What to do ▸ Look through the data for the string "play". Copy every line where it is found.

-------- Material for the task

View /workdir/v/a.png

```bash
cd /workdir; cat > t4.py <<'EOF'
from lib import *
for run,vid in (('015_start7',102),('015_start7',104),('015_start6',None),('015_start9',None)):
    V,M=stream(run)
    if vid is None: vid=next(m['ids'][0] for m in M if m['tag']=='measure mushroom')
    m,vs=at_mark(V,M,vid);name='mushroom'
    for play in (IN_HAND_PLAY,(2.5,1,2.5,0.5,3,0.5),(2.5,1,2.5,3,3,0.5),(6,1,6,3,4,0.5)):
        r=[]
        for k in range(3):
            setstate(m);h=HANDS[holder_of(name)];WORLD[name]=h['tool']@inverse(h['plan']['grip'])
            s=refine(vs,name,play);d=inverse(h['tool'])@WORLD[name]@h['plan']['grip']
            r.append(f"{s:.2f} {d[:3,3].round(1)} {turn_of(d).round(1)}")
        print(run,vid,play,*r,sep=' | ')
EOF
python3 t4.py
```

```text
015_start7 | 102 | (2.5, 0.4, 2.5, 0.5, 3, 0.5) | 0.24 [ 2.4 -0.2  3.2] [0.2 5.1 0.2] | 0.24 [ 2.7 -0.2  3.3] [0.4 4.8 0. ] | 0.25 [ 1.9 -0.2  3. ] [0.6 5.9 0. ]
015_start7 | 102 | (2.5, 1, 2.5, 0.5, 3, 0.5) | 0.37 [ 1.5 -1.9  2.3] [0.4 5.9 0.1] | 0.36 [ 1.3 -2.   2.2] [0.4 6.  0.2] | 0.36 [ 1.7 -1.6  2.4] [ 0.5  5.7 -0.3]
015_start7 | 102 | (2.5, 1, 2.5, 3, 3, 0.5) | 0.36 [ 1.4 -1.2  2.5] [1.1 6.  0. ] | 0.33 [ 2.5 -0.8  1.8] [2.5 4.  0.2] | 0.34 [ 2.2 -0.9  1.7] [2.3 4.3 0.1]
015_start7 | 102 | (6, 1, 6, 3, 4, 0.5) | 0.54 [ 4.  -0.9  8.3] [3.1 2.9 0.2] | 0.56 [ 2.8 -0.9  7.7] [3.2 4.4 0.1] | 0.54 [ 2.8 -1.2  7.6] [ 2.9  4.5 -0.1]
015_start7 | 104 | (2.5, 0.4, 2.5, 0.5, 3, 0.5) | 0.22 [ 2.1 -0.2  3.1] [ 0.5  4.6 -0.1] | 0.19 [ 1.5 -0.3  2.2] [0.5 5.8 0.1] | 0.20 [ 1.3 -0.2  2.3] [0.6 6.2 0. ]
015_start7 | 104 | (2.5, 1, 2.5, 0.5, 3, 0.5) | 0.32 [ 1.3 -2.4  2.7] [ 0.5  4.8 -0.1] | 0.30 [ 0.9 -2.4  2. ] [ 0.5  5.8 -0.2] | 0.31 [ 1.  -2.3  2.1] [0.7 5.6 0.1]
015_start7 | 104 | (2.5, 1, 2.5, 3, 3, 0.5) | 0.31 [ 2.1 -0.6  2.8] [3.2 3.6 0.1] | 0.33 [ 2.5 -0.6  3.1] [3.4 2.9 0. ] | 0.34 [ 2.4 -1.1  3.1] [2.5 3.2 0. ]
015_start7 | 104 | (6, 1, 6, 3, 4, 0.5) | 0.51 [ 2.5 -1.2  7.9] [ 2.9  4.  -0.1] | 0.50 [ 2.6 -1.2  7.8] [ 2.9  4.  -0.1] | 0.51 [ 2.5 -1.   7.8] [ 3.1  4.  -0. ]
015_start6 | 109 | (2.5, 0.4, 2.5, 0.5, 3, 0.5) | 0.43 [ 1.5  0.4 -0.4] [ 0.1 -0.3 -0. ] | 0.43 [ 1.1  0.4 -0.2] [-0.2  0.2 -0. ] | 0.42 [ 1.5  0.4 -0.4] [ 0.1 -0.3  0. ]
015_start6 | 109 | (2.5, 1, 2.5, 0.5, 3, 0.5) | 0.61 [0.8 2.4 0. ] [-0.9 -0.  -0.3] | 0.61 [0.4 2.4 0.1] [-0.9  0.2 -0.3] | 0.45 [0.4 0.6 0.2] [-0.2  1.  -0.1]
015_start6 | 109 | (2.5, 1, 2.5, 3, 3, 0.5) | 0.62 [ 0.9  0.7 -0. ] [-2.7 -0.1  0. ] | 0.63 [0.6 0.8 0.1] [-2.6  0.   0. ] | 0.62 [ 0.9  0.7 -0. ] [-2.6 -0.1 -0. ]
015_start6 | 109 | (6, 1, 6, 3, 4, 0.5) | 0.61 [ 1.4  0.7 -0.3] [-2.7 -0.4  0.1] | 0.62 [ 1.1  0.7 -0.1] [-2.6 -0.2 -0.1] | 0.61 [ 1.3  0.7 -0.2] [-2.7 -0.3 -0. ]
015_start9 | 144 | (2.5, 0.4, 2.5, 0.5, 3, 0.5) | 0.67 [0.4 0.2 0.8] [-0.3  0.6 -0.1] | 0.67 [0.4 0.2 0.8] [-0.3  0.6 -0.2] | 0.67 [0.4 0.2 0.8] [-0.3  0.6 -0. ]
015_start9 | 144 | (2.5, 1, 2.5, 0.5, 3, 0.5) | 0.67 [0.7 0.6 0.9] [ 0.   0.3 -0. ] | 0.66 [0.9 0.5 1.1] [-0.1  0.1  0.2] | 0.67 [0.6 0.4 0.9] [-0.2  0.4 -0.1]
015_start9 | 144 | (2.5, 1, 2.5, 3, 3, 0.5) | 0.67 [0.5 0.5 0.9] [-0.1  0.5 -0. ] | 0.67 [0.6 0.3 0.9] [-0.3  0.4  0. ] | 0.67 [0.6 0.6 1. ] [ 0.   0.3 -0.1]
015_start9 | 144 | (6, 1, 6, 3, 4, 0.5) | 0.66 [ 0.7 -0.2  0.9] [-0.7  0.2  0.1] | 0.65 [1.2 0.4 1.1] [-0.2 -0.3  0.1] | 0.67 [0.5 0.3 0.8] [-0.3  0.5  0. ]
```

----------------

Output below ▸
    for play in (IN_HAND_PLAY,(2.5,1,2.5,0.5,3,0.5),(2.5,1,2.5,3,3,0.5),(6,1,6,3,4,0.5)):
            s=refine(vs,name,play);d=inverse(h['tool'])@WORLD[name]@h['plan']['grip']
        print(run,vid,play,*r,sep=' | ')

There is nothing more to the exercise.